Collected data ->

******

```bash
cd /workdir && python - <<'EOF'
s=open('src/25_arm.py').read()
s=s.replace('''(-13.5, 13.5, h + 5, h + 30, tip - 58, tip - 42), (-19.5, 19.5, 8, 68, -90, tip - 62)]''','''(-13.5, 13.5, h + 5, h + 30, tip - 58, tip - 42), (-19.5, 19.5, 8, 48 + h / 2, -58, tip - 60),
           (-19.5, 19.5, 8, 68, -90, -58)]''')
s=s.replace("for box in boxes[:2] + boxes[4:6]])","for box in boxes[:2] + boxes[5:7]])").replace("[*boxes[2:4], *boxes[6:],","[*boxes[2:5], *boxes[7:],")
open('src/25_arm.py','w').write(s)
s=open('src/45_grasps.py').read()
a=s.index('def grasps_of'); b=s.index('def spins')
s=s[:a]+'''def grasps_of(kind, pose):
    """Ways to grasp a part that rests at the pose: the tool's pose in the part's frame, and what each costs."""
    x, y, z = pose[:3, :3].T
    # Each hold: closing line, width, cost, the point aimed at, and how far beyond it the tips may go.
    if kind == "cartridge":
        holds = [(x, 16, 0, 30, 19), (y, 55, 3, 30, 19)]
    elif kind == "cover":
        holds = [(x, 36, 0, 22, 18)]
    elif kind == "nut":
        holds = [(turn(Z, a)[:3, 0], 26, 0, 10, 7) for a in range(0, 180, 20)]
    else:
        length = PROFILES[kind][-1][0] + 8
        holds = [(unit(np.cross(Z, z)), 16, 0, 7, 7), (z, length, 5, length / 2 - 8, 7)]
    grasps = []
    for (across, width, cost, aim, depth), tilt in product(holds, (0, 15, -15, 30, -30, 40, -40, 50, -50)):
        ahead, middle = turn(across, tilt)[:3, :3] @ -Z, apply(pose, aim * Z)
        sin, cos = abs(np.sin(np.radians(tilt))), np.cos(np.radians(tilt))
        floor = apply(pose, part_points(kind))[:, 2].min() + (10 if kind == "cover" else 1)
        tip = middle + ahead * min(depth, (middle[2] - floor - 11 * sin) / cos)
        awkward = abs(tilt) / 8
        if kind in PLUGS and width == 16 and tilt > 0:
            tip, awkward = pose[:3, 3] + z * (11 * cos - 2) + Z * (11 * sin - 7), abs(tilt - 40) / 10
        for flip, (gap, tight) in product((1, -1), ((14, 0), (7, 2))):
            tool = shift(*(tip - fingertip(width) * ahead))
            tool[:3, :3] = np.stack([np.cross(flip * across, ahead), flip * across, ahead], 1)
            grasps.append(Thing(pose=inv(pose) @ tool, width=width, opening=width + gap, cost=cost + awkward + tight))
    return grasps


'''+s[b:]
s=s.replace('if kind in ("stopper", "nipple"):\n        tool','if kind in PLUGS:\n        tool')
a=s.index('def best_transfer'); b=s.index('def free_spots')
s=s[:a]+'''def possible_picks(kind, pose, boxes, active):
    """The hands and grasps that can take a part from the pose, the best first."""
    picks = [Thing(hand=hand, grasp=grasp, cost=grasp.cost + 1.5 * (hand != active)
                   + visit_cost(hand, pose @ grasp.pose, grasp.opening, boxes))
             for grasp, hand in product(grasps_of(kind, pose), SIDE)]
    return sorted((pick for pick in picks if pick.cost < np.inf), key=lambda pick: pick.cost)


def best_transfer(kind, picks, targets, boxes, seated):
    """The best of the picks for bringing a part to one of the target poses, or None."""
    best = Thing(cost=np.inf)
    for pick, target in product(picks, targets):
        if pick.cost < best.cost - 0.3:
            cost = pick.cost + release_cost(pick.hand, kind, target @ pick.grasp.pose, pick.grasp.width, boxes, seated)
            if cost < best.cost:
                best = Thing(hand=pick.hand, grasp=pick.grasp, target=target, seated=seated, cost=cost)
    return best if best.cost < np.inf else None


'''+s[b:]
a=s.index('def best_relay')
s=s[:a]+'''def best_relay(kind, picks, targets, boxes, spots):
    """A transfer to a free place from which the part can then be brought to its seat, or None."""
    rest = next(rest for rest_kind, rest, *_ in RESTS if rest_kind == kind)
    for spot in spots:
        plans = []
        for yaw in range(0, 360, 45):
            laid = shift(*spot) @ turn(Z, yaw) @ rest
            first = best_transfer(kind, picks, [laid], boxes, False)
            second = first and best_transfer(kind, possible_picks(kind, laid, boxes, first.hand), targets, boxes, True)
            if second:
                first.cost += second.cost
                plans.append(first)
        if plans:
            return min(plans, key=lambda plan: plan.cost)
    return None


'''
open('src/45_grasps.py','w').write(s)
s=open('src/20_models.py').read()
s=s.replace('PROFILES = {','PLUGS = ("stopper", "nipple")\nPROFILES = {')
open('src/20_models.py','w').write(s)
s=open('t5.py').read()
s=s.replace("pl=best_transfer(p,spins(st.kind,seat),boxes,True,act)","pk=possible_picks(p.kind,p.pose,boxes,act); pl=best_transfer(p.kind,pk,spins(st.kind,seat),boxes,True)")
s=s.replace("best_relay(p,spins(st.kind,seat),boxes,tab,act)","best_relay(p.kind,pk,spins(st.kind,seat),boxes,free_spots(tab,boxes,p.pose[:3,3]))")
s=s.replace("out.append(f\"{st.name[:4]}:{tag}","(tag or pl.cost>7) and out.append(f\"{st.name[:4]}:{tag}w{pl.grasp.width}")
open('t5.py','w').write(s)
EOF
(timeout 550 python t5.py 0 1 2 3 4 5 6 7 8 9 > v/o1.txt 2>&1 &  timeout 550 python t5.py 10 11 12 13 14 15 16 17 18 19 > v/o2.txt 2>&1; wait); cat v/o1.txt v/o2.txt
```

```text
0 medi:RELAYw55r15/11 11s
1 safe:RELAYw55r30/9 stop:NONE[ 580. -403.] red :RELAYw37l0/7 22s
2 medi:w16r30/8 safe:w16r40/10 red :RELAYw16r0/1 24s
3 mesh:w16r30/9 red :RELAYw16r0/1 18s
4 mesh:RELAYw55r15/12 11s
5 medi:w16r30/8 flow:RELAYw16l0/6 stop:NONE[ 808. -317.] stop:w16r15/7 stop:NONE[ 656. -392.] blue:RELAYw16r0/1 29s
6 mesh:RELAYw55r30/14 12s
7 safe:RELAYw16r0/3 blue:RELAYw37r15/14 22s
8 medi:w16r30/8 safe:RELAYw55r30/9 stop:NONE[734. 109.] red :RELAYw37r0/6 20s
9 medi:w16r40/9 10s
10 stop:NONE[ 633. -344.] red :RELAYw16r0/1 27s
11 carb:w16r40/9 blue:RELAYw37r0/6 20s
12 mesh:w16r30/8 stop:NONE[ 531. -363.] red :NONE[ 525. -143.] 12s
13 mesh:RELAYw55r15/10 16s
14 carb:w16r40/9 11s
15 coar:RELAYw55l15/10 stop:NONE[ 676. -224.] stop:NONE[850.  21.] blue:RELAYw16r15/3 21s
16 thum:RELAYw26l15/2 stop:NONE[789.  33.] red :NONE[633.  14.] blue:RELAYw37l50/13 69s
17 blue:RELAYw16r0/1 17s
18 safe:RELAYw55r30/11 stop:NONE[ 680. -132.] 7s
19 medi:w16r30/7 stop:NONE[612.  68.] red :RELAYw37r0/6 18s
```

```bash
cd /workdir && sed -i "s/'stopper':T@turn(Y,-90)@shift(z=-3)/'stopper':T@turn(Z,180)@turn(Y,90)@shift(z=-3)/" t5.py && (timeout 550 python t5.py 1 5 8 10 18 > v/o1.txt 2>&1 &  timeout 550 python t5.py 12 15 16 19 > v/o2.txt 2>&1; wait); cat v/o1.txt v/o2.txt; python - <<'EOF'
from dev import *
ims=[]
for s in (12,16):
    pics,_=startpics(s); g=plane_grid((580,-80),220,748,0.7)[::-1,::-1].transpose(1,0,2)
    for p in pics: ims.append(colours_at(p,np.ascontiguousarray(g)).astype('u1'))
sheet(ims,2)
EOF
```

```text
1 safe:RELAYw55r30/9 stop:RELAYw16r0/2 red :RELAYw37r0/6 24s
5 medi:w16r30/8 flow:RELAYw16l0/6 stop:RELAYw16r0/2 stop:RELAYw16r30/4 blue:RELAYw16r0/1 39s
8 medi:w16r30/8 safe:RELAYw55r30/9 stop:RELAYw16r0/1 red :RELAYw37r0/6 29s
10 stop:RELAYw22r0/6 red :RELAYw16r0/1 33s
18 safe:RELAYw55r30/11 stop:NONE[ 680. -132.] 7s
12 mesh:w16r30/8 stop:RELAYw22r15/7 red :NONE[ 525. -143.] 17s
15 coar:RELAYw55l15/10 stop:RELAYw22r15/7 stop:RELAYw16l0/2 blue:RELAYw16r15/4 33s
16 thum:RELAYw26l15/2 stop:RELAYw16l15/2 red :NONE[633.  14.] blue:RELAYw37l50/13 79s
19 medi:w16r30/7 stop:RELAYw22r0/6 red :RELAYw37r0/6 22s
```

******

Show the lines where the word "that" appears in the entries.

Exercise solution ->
    """Ways to grasp a part that rests at the pose: the tool's pose in the part's frame, and what each costs."""
    """The hands and grasps that can take a part from the pose, the best first."""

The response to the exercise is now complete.